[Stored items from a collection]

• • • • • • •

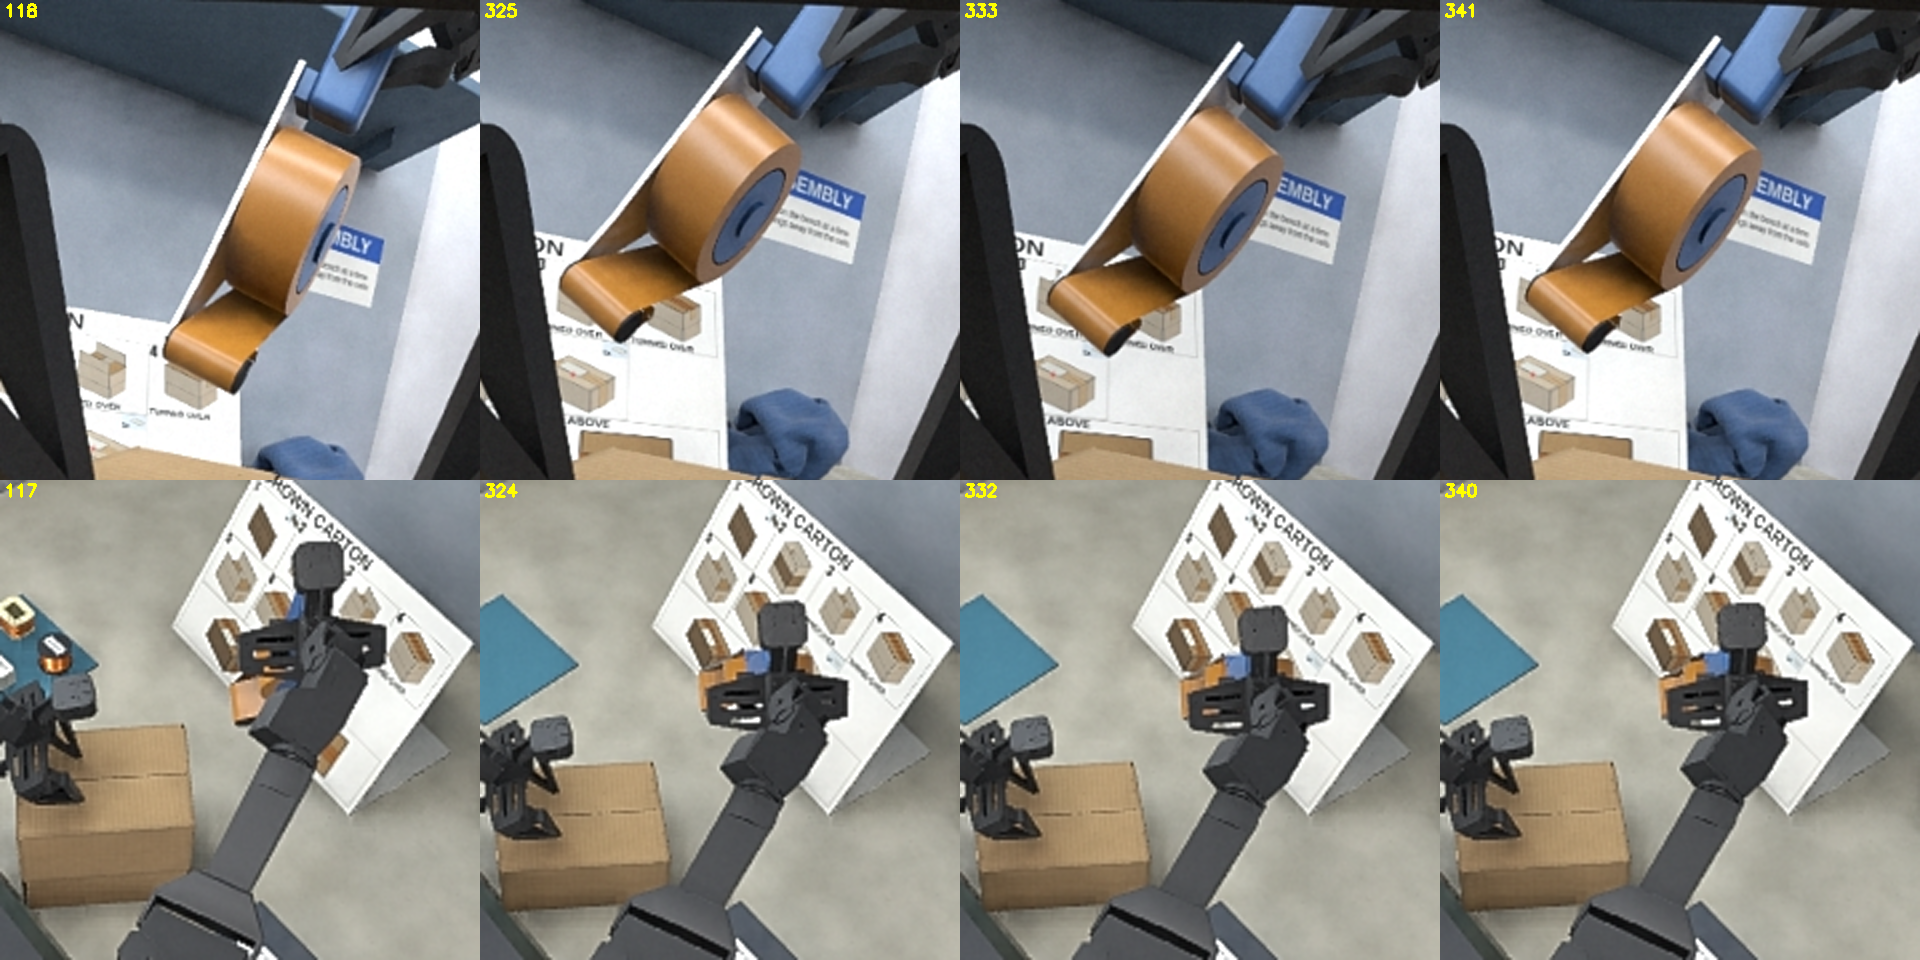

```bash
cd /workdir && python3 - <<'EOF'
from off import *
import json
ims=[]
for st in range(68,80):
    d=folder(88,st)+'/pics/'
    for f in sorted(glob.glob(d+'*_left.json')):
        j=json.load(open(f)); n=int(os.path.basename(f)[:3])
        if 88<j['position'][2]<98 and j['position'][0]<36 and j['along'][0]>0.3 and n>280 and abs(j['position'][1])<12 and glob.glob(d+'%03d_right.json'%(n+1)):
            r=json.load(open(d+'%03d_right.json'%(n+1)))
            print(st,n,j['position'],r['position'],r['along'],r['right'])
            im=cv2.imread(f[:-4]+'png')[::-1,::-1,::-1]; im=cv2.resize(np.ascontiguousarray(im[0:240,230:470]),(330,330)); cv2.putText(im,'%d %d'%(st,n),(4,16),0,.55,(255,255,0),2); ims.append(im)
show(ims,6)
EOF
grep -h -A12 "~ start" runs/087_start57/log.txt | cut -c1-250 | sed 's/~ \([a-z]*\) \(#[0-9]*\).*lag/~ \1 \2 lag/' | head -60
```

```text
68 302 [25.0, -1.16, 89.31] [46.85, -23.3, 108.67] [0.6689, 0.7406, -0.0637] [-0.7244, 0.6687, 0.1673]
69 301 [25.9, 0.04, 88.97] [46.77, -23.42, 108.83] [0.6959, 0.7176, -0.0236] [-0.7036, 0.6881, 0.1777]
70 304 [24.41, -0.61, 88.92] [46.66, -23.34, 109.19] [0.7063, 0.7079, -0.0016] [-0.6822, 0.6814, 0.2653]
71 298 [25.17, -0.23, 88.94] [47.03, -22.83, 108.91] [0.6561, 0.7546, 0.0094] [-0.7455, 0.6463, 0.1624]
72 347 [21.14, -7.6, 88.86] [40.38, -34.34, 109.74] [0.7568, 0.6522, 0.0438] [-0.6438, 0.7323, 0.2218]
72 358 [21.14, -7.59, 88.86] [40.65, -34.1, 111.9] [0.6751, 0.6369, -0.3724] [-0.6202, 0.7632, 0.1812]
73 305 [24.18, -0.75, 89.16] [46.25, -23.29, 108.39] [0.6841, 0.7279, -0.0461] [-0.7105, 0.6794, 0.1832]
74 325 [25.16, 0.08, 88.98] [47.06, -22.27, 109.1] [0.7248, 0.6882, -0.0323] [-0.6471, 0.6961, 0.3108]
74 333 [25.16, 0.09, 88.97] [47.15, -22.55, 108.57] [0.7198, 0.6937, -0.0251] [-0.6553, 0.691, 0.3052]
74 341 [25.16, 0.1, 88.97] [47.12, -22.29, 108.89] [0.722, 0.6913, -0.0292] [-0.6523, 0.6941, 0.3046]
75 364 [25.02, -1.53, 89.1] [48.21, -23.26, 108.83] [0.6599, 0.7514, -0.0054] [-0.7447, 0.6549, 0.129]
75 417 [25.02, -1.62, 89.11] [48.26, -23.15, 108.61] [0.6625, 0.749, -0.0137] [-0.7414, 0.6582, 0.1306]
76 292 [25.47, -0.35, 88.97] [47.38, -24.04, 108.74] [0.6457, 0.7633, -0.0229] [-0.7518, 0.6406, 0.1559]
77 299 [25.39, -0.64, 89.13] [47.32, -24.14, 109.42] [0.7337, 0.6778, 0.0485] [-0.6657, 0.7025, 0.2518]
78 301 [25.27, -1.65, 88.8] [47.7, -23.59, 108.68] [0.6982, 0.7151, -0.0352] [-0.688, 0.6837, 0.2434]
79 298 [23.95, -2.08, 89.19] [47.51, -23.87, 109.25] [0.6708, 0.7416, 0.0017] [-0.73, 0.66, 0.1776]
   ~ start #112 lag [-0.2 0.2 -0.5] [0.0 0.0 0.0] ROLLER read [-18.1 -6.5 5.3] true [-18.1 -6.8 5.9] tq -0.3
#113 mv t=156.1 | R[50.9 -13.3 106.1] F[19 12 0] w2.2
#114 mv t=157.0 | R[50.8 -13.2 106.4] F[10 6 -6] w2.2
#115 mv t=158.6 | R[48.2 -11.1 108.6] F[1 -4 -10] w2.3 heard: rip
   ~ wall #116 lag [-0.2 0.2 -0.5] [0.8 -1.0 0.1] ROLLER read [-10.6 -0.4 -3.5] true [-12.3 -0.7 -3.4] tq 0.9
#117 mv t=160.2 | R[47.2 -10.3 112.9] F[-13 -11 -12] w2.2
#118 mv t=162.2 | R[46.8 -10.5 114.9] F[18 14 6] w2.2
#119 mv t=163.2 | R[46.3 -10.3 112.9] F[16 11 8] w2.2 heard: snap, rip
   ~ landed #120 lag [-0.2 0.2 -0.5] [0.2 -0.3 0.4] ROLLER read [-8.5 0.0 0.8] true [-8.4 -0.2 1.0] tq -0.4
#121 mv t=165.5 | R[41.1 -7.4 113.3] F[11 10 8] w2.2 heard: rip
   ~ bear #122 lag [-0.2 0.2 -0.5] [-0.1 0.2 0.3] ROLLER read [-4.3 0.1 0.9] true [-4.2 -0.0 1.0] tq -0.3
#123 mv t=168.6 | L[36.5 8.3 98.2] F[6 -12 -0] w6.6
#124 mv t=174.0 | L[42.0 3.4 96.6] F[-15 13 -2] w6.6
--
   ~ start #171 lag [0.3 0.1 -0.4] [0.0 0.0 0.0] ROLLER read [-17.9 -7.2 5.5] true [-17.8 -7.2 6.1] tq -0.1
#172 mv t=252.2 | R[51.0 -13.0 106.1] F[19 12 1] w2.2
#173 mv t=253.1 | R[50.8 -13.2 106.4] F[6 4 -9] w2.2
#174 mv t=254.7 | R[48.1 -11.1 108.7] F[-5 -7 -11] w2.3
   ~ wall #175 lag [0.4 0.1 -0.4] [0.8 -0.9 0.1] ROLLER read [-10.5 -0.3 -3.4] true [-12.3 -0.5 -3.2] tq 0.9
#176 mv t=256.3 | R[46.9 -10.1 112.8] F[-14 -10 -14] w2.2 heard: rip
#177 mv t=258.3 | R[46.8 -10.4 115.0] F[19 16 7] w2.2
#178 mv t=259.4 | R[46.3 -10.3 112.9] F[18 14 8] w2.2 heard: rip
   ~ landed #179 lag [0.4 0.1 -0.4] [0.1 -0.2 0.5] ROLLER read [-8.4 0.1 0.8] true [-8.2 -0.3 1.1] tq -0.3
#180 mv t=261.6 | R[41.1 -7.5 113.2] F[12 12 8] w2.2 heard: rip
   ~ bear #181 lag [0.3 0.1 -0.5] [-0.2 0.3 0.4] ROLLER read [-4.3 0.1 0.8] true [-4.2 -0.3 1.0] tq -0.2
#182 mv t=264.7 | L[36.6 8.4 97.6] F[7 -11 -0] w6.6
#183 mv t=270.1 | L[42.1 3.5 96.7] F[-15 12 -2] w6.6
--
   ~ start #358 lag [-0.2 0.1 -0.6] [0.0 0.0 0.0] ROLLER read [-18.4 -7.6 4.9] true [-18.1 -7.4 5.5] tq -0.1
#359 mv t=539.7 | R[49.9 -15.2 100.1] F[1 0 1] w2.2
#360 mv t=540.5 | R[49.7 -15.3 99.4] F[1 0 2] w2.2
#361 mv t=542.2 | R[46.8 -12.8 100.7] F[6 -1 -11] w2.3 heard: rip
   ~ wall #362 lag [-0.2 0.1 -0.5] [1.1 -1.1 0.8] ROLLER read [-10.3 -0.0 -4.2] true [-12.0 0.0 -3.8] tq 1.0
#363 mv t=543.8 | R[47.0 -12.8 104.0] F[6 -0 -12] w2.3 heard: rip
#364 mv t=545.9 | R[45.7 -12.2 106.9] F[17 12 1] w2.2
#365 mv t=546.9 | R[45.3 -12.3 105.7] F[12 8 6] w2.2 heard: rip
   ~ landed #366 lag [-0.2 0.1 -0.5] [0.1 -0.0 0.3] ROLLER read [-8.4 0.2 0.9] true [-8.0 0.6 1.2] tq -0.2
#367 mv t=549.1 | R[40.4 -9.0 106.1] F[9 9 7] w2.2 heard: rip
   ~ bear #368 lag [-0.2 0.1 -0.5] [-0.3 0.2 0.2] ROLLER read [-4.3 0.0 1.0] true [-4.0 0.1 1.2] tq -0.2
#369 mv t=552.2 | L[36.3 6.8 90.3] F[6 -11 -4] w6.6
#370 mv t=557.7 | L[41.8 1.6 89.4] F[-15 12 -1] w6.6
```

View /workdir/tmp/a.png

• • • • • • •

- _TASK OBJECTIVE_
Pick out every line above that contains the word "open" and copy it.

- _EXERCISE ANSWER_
        j=json.load(open(f)); n=int(os.path.basename(f)[:3])
            r=json.load(open(d+'%03d_right.json'%(n+1)))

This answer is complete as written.